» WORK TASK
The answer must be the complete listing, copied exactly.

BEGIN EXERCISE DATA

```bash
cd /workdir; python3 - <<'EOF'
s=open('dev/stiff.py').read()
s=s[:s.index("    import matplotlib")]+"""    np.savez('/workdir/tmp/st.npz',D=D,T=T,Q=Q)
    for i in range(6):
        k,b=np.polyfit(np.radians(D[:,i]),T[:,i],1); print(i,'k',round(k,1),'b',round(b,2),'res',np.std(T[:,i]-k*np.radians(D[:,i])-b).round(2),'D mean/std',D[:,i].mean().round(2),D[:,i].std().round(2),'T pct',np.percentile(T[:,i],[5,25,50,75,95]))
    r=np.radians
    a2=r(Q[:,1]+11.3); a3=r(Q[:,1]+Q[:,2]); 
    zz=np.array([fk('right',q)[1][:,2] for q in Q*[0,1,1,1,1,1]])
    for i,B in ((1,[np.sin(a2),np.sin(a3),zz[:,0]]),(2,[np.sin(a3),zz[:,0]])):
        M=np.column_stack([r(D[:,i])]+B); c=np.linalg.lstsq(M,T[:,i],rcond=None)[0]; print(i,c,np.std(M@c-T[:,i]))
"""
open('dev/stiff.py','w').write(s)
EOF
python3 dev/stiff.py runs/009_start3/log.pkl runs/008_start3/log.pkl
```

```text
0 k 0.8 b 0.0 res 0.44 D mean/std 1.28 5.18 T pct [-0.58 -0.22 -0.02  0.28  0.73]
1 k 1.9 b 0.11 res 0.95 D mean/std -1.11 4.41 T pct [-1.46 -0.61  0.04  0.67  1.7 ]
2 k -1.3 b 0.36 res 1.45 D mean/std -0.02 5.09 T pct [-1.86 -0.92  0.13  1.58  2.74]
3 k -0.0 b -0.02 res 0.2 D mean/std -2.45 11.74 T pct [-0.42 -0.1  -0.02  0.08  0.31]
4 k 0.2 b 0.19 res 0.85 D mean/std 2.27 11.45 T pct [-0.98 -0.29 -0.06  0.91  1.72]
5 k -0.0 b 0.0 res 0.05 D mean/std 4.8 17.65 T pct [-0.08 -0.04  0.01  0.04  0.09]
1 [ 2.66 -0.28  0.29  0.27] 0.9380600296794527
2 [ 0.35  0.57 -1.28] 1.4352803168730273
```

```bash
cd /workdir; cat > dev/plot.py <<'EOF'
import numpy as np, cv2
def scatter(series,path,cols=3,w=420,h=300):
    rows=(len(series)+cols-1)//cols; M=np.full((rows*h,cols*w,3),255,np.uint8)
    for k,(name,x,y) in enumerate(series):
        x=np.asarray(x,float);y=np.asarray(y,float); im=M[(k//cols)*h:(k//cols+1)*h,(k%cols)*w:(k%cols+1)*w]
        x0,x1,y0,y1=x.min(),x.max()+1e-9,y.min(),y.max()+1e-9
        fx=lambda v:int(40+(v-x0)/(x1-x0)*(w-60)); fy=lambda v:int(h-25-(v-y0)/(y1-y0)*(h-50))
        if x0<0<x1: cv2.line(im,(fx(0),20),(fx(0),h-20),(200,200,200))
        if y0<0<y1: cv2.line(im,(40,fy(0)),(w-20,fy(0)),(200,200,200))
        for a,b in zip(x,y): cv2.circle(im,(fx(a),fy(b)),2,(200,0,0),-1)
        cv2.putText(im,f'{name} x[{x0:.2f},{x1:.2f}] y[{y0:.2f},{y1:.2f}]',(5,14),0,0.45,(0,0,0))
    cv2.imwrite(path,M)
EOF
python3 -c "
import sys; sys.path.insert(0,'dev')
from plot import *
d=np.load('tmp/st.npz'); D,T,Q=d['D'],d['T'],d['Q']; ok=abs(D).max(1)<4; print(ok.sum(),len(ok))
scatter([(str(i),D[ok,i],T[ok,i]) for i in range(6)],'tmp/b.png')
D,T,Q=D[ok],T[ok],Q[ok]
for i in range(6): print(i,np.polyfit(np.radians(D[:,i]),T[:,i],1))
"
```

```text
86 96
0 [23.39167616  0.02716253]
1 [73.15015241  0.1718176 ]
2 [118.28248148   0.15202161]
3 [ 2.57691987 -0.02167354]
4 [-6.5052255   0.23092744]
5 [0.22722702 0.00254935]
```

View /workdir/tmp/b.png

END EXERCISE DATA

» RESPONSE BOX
```bash
cd /workdir; python3 - <<'EOF'
s=open('dev/stiff.py').read()
s=s[:s.index("    import matplotlib")]+"""    np.savez('/workdir/tmp/st.npz',D=D,T=T,Q=Q)
    for i in range(6):
        k,b=np.polyfit(np.radians(D[:,i]),T[:,i],1); print(i,'k',round(k,1),'b',round(b,2),'res',np.std(T[:,i]-k*np.radians(D[:,i])-b).round(2),'D mean/std',D[:,i].mean().round(2),D[:,i].std().round(2),'T pct',np.percentile(T[:,i],[5,25,50,75,95]))
    r=np.radians
    a2=r(Q[:,1]+11.3); a3=r(Q[:,1]+Q[:,2]); 
    zz=np.array([fk('right',q)[1][:,2] for q in Q*[0,1,1,1,1,1]])
    for i,B in ((1,[np.sin(a2),np.sin(a3),zz[:,0]]),(2,[np.sin(a3),zz[:,0]])):
        M=np.column_stack([r(D[:,i])]+B); c=np.linalg.lstsq(M,T[:,i],rcond=None)[0]; print(i,c,np.std(M@c-T[:,i]))
"""
open('dev/stiff.py','w').write(s)
EOF
python3 dev/stiff.py runs/009_start3/log.pkl runs/008_start3/log.pkl
```

```text
0 k 0.8 b 0.0 res 0.44 D mean/std 1.28 5.18 T pct [-0.58 -0.22 -0.02  0.28  0.73]
1 k 1.9 b 0.11 res 0.95 D mean/std -1.11 4.41 T pct [-1.46 -0.61  0.04  0.67  1.7 ]
2 k -1.3 b 0.36 res 1.45 D mean/std -0.02 5.09 T pct [-1.86 -0.92  0.13  1.58  2.74]
3 k -0.0 b -0.02 res 0.2 D mean/std -2.45 11.74 T pct [-0.42 -0.1  -0.02  0.08  0.31]
4 k 0.2 b 0.19 res 0.85 D mean/std 2.27 11.45 T pct [-0.98 -0.29 -0.06  0.91  1.72]
5 k -0.0 b 0.0 res 0.05 D mean/std 4.8 17.65 T pct [-0.08 -0.04  0.01  0.04  0.09]
1 [ 2.66 -0.28  0.29  0.27] 0.9380600296794527
2 [ 0.35  0.57 -1.28] 1.4352803168730273
```

```bash
cd /workdir; cat > dev/plot.py <<'EOF'
import numpy as np, cv2
def scatter(series,path,cols=3,w=420,h=300):
    rows=(len(series)+cols-1)//cols; M=np.full((rows*h,cols*w,3),255,np.uint8)
    for k,(name,x,y) in enumerate(series):
        x=np.asarray(x,float);y=np.asarray(y,float); im=M[(k//cols)*h:(k//cols+1)*h,(k%cols)*w:(k%cols+1)*w]
        x0,x1,y0,y1=x.min(),x.max()+1e-9,y.min(),y.max()+1e-9
        fx=lambda v:int(40+(v-x0)/(x1-x0)*(w-60)); fy=lambda v:int(h-25-(v-y0)/(y1-y0)*(h-50))
        if x0<0<x1: cv2.line(im,(fx(0),20),(fx(0),h-20),(200,200,200))
        if y0<0<y1: cv2.line(im,(40,fy(0)),(w-20,fy(0)),(200,200,200))
        for a,b in zip(x,y): cv2.circle(im,(fx(a),fy(b)),2,(200,0,0),-1)
        cv2.putText(im,f'{name} x[{x0:.2f},{x1:.2f}] y[{y0:.2f},{y1:.2f}]',(5,14),0,0.45,(0,0,0))
    cv2.imwrite(path,M)
EOF
python3 -c "
import sys; sys.path.insert(0,'dev')
from plot import *
d=np.load('tmp/st.npz'); D,T,Q=d['D'],d['T'],d['Q']; ok=abs(D).max(1)<4; print(ok.sum(),len(ok))
scatter([(str(i),D[ok,i],T[ok,i]) for i in range(6)],'tmp/b.png')
D,T,Q=D[ok],T[ok],Q[ok]
for i in range(6): print(i,np.polyfit(np.radians(D[:,i]),T[:,i],1))
"
```

```text
86 96
0 [23.39167616  0.02716253]
1 [73.15015241  0.1718176 ]
2 [118.28248148   0.15202161]
3 [ 2.57691987 -0.02167354]
4 [-6.5052255   0.23092744]
5 [0.22722702 0.00254935]
```

View /workdir/tmp/b.png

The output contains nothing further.